The Fertility of The Soil

By far the greater part of the food of the plant comes from the atmosphere, oxygen, carbon dioxide and water, between them furnish most of the material out of which the plant is built.

But it was discovered long ago that something is taken from the soil, and this part althrough small is absolutely indispensable to the growth of the plant. The food furnished by soil is composed of a number of substances the most important of which are Nitrates, Phophates and other salts of Potassium, Calcium, Magnesium,etc

It is convenient to divide these into two groups The Nitrogenous Group such as the Nitraes, and the Mineral Group including the Phosphates of Potassium and other metals.

The Nitrates are derived from organic matter but the mineral food on the other hand comes partly from rock material of the soil.

Nitrates are easily soluble in water and therefore readily washed away, liable to other sources of loss, while the mineral food only suffers slight losses

Five requirements are necessary for the plant, water, air, temperature, food,root growth.

Water. The soil receives water from the rain and from the subsoil but it also loses water by evaporation and drainage. The actual amount present in the soil at any time depends on gains over losses.

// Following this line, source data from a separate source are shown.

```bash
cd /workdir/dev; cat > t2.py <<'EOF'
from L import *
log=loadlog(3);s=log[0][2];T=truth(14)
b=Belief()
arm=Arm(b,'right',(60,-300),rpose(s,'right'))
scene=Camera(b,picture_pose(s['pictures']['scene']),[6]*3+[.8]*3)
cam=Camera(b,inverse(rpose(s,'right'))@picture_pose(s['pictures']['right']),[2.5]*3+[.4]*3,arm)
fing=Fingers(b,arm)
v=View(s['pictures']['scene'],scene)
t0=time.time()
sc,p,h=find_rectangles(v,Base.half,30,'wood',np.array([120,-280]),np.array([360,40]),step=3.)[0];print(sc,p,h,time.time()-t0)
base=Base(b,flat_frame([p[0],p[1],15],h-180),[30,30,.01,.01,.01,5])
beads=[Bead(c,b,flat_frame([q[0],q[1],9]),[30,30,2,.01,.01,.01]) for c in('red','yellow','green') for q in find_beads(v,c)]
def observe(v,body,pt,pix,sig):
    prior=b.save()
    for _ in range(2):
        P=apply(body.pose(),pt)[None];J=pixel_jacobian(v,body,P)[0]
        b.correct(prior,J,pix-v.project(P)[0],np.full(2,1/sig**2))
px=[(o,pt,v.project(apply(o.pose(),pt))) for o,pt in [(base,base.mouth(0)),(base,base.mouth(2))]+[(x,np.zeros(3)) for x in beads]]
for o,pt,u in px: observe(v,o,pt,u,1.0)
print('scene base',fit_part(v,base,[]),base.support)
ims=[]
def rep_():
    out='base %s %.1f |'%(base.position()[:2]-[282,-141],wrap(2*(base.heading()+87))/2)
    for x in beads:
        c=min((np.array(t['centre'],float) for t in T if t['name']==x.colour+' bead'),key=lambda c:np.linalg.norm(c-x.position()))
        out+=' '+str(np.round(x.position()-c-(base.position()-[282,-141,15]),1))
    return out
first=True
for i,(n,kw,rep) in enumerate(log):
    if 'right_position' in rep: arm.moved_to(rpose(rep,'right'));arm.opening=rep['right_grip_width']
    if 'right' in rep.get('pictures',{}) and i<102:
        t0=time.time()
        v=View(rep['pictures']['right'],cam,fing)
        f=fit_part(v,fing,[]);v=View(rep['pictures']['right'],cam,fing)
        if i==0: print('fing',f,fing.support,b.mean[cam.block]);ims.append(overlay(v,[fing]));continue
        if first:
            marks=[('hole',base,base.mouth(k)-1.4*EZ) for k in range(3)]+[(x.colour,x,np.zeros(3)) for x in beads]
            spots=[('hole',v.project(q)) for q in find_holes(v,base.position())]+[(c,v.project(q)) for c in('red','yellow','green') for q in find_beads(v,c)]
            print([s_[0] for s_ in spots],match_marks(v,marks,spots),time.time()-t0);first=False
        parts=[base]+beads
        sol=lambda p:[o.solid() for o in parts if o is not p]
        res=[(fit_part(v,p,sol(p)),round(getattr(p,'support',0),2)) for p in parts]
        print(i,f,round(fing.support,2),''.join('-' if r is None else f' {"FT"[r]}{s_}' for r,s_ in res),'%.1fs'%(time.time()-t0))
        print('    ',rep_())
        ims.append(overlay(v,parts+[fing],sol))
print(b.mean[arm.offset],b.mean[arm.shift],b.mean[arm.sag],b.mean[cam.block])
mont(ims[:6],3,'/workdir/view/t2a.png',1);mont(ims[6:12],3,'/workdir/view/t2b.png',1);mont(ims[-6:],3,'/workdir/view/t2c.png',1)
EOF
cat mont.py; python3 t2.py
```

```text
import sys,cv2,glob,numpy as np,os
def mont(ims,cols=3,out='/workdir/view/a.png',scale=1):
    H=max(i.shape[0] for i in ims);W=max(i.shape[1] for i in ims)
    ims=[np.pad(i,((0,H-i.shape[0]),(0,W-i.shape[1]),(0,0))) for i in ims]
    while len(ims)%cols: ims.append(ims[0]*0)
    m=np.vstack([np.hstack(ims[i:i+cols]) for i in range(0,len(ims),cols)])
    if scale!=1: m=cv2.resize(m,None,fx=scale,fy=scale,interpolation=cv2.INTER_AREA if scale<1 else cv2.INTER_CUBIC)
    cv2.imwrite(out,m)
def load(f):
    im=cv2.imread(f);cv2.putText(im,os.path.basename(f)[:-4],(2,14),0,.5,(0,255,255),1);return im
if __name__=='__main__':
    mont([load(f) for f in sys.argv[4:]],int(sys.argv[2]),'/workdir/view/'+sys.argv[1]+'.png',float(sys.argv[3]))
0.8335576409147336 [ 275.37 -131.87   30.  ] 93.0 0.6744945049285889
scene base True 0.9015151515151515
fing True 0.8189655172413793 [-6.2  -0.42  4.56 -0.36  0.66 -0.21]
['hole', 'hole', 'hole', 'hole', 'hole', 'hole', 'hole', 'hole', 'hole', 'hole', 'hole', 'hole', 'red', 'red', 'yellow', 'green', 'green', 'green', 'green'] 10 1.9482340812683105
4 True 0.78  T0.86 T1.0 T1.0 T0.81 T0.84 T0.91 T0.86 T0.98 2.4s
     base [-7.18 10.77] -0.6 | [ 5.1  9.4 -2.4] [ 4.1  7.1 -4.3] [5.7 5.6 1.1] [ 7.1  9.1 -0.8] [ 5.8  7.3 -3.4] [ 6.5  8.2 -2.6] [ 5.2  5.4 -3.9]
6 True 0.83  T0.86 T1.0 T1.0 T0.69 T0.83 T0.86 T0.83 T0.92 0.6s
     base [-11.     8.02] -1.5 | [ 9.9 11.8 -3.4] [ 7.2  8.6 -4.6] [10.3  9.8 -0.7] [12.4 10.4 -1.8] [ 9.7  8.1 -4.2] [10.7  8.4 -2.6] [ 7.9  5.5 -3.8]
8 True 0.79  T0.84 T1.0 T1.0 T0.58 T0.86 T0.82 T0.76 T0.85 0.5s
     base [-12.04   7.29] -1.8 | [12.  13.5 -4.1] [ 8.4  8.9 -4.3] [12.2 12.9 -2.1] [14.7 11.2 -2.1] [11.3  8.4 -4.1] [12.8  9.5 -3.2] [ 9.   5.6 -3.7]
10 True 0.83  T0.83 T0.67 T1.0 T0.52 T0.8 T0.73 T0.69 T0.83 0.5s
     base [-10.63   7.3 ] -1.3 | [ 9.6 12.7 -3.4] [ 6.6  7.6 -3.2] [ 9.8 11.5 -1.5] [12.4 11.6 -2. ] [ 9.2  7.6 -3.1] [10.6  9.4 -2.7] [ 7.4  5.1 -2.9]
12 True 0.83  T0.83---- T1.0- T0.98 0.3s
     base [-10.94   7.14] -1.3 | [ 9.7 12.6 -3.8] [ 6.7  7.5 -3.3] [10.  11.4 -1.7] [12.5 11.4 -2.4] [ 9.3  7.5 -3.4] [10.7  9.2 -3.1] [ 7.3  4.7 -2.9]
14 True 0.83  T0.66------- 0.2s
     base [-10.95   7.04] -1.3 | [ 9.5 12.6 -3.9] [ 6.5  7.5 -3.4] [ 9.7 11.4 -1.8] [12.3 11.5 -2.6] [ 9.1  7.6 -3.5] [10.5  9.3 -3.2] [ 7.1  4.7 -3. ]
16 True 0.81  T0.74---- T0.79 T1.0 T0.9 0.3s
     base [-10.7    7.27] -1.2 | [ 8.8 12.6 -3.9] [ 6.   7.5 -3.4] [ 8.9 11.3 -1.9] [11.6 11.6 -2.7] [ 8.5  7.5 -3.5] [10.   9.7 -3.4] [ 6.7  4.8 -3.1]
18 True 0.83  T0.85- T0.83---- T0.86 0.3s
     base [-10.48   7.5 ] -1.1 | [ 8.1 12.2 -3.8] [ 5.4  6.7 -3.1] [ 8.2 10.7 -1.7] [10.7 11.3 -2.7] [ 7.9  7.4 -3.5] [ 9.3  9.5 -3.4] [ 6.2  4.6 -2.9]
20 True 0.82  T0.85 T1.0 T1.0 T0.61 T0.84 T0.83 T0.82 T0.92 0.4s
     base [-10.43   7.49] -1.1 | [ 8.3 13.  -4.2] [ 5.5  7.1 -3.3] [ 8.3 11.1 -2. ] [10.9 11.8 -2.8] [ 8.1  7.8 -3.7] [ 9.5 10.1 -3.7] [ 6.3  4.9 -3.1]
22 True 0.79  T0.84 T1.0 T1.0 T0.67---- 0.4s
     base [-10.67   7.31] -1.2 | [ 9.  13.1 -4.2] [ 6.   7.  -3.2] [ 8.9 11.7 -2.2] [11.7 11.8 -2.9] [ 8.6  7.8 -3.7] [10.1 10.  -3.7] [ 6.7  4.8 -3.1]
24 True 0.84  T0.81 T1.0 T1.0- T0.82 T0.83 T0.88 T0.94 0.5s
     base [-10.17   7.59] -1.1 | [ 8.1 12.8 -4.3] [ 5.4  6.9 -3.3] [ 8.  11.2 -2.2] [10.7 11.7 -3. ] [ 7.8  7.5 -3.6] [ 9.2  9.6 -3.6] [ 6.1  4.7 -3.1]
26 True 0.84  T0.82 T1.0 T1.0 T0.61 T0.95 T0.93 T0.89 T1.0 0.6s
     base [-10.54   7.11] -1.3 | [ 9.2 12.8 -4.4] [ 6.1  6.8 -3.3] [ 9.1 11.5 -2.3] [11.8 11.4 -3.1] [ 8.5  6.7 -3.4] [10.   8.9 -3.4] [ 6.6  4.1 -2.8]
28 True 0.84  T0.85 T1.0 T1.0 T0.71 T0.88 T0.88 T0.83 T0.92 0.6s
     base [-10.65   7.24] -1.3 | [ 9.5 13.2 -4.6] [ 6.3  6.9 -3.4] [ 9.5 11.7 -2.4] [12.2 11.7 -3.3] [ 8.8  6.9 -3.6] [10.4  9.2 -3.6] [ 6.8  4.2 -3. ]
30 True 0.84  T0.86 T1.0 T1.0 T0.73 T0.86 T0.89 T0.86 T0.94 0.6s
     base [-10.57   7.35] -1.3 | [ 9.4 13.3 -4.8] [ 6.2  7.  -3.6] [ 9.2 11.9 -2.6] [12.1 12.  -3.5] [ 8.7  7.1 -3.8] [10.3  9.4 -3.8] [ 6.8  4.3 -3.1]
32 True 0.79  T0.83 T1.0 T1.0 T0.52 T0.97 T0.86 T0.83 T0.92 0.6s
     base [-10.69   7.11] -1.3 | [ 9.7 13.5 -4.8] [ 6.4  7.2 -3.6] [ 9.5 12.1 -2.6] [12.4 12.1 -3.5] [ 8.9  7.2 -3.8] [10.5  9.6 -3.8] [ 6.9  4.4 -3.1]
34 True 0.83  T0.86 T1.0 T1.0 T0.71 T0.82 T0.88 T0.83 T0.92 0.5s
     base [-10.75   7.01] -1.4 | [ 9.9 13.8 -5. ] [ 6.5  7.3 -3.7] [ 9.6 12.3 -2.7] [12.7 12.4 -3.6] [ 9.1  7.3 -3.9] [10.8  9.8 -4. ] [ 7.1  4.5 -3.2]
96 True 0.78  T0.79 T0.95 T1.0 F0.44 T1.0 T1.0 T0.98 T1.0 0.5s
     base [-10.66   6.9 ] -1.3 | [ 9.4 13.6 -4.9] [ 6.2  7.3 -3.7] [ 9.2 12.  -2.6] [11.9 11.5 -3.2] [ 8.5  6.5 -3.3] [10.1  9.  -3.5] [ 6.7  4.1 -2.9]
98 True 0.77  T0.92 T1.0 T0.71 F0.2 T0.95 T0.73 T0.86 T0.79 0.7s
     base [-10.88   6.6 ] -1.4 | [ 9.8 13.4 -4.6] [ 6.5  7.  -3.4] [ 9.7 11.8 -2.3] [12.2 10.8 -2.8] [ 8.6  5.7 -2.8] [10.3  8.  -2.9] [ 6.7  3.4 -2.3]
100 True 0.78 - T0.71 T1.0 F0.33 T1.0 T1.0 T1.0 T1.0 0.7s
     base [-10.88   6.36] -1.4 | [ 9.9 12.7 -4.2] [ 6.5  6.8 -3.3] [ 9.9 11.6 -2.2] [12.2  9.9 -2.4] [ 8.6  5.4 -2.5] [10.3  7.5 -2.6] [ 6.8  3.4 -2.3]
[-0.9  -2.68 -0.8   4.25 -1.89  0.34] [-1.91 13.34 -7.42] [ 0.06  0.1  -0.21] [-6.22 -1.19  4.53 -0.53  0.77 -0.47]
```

The amount of rain fall is important but its distribution is even more so in determing the amount reaching the soil, heavy rains run off the surface while light rain soak in. The temperature and wind are great factors in determing how much stays there.

Air. The harm that results from a water logged soil is not due to excess of water but the exclusion of air. The plant roots and the food making bacteria need air, and air must be allowed excess to all parts of the soil.

Once the excess of water goes the air comes in, such as liming a clay soil laying drains, and breaking a pan of subsoil, therefore have the effect of improving not only water supply but the air supply.

Temperature. The top half inch of soil is hotter than the air in direct sunshine and colder by night, a little below the surface the fluctuation is no greater than in the air while six inches below it is much less. Heat only travels slowly through dry soil and does not effect the subsoil.

Food. The supply of plant food in the soil depends on its mineral compostion. It is a simple matter to increase the supply of plant food by adding fertilisers to the soil.

The amount of Nitrogen may be increased by adding Nitrate of Soda, Sulphate of Ammonia, organic substances farmyard manure, waste products etc or by adding leguminous crops ie peas, beans,the roots release Nitrogen into the soil.

A further connection between the food supply and water, food has to be dissolved in the soil before it can enter the plant. Roots have no power of taking in solid matter they can only take solutions.

Root Growth. No plant does well unless it has ample space for the full development of its roots. It suffers from the restriction of its supply of water and food.